The Saskatechewan Court of Queen’s Bench dismissed an application for judicial review by an applicant seeking to quash the Law Society’s decision refusing him admission to membership. The court held that as gatekeeper of admissions, the Law Society’s participatory role in judicial review was appropriate and necessary. The Admissions and Education Committee of the Law Society (the “Committee”) and Benchers’ decisions were reviewable on a reasonableness standard on questions of fact and credibility. The standard of correctness applied to questions of law and mixed fact and law. The Committee’s decision, affirmed by the Benchers, denying the applicant’s application for membership on the basis he had not satisfied the Committee of good character, fell within the range of reasonable outcomes having regard to evidence and credibility of witnesses. The Committee did not err in concluding the applicant had not met the onus of proving good character.

25. June 2013 0

Administrative law – Decisions of administrative tribunals – Law Societies – Standing – Barristers and solicitors – Admission to profession – Judicial review – Disclosure – Jurisdiction – Natural justice – Bias – Standard of review – Reasonableness simpliciter – Correctness

DeMaria v. Law Society of Saskatchewan, [2013] S.J. No. 292, 2013 SKQB 178, Saskatchewan Court of Queen’s Bench, May 10, 2013, L.M. Schwann J.

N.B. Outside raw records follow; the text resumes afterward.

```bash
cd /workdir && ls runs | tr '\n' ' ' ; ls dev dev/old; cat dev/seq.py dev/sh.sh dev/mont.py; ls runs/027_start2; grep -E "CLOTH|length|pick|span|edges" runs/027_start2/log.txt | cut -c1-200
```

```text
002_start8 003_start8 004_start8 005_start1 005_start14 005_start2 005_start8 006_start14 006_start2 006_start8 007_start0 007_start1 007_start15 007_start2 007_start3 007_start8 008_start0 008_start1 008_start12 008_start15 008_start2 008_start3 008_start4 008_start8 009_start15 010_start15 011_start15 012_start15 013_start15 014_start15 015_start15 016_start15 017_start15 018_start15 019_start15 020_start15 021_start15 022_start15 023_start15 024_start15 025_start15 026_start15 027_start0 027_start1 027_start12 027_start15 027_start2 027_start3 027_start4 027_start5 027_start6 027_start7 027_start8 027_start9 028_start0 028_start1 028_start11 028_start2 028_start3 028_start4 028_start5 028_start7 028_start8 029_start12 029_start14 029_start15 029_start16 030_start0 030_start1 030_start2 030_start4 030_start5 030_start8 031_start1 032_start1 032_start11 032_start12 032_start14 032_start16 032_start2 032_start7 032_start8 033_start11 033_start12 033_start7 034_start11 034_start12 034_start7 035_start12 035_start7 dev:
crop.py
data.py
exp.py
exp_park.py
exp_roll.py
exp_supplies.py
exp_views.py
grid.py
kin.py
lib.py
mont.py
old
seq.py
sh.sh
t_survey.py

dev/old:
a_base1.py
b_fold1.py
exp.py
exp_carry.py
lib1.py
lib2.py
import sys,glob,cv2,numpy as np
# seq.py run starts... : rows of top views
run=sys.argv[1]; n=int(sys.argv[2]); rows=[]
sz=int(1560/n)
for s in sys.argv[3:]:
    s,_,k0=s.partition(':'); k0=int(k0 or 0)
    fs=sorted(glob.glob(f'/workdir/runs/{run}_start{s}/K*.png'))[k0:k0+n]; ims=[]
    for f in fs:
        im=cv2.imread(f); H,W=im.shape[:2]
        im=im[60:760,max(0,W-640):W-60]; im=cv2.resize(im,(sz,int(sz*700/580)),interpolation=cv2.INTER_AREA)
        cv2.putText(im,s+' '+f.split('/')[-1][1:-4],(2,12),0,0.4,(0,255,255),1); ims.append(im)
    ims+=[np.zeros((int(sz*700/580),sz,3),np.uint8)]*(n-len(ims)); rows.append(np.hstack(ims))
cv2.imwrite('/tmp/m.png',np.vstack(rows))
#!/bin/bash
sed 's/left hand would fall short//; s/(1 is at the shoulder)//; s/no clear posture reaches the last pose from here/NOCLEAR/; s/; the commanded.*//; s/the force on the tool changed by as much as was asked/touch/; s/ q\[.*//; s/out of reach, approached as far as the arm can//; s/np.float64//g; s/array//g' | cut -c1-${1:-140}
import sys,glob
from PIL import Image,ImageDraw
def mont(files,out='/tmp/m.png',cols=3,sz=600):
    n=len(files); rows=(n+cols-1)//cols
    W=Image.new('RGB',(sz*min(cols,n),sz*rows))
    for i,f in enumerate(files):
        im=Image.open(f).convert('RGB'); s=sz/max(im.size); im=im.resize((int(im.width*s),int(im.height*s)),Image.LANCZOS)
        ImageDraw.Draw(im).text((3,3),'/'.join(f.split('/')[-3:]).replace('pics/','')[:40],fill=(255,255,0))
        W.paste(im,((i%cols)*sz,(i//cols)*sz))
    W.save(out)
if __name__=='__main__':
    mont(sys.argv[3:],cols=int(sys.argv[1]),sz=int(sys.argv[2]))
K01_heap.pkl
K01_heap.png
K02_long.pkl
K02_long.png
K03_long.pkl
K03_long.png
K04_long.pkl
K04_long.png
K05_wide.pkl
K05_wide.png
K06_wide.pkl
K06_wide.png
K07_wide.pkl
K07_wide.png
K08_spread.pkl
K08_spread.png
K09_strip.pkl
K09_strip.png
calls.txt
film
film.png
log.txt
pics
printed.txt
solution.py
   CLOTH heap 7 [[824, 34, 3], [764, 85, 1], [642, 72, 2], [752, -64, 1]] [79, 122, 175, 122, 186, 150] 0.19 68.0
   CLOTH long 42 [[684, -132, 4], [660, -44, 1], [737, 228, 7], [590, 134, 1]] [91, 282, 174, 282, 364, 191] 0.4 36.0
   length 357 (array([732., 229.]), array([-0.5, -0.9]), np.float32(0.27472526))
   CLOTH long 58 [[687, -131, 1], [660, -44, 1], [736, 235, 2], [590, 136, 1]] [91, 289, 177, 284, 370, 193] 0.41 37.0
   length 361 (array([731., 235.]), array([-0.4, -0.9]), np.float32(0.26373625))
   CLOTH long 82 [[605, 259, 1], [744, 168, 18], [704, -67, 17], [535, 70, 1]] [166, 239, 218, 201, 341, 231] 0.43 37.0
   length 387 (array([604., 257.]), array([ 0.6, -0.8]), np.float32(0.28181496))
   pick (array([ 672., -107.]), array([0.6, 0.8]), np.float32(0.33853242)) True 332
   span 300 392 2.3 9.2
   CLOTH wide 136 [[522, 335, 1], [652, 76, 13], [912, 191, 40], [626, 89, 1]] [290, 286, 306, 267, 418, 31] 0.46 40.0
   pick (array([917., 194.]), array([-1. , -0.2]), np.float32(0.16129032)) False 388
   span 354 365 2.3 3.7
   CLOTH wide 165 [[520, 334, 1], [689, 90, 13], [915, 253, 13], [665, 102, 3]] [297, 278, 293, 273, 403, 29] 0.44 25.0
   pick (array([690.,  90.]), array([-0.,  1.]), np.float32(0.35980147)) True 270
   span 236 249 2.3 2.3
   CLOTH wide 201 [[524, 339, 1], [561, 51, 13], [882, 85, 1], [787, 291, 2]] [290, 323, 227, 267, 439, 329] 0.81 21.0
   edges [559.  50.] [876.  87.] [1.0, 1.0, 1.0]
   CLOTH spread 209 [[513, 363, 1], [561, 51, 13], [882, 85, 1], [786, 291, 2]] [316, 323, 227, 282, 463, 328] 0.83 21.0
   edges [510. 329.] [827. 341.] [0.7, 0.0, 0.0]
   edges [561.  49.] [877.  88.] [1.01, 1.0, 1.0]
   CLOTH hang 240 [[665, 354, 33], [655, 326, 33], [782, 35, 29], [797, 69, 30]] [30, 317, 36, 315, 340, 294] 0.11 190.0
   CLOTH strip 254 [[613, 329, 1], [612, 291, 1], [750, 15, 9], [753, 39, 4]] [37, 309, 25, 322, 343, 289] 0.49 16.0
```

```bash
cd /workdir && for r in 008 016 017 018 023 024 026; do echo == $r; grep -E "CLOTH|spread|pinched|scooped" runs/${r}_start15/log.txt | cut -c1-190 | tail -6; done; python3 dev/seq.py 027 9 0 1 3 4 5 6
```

In June 2008, the applicant began articles with the Merchant Law Group. During the course of his articles, a fellow student came forward to the Law Society concerning improper collaboration and cheating on bar course assignments. In doing so, he implicated the applicant. On the heels of his admission, the applicant entered into an agreed statement of facts with the Law Society, taking responsibility for his conduct. The Admissions and Education Committee (the “Committee”) imposed a sanction extending the applicant’s period of articles. In July 2010, the applicant applied to become a Law Society member, submitting with his applicant an affidavit from his principal deposing that he was a “fit and proper person” for admission as well as 30 letters of reference. The Law Society referred the application to the Committee for consideration and the Committee in turn ordered a viva voce hearing to assess the applicant’s application. Following 3 days of hearings, the Committee issued a written decision denying the application on the basis the applicant had not satisfied the Committee of his good character. The Committee concluded that the applicant had demonstrated an ongoing series of inexplicable behaviour that included threatening, a tendancy to physical violence, lying, intimidation and obsessive behaviour. He surreptitiously accessed a fellow lawyer’s computer and regularly taped telephone and personal conversations. He was unable to explain the behaviour, which continued after the cheating incident.

The applicant sought a review of the Committee’s decision before a quorum of Benchers who upheld the Committee’s decision. The applicant then sought judicial review of the Committee’s and Bencher’s decisions.

At judicial review, the applicant raised a preliminary issue with respect to standing of the Law Society in the proceedings, arguing that as a statutory tribunal, its participatory rights were limited to submissions on jurisdiction alone, not the substantive merits. The court noted that self governence of professions has two central features: the authority to license and the ability to discipline. Admission, unlike discipline, requires the Law Society to play a screening role to ensure prospective members have appropriate accreditation and otherwise comply with the Act and Rules. It is not adversarial in nature; there is no “complainant” driving the decision-making function, that is the Law Society is not called upon in admissions to discharge an adjudicative function between two competing parties. As gate-keeper of admissions, the Law Society can hardly be said to be a detached observer, and given the legislative role assigned to the Law Society in acting in the public interest, its participatory role in relation to the admission process was not only appropriate, but necessary.

The reasonableness standard of review applied to questions of fact and credibility. Reasonableness required the court to consider (i) the existence of justification for the reasons; and (ii) the defensibility of the outcome in light of the reasons. On questions of law and mixed fact and law, the standard of correctness should apply.

The court agreed that the Benchers were correct in determining amendments to section 24(1) of the Legal Profession Act did not remove the good character requirement found in Rule 180(1) of the Law Society of Saskatchewan Rules. Assessment of good character must be undertaken with the primary object of public interest and protection, viewed through the touchstones of integrity, knowledge, skill, proficiency and competence. Previously satisfying the good character threshold when being admitted as a student-in-law did not satisfy the good character requirement to be admitted for membership in the Law Society. The signature process by the Committee, signed by the members on different dates and in counterpart, was not fatal. Corrective reformatting of the Committee’s decision by the Law Society did not render the decision a nullity. The Law Society did not err in characterizing the applicant’s application as a question of admission instead of a question of discipline. The Law Society did not err in assessing credibilty of witnesses nor did it err in attaching little weight to the reference letters. The Benchers had necessary quorum and the decision reflected the unanimous decision of the Benchers who heard the review. The applicant had failed to establish a reasonable apprehension of bias.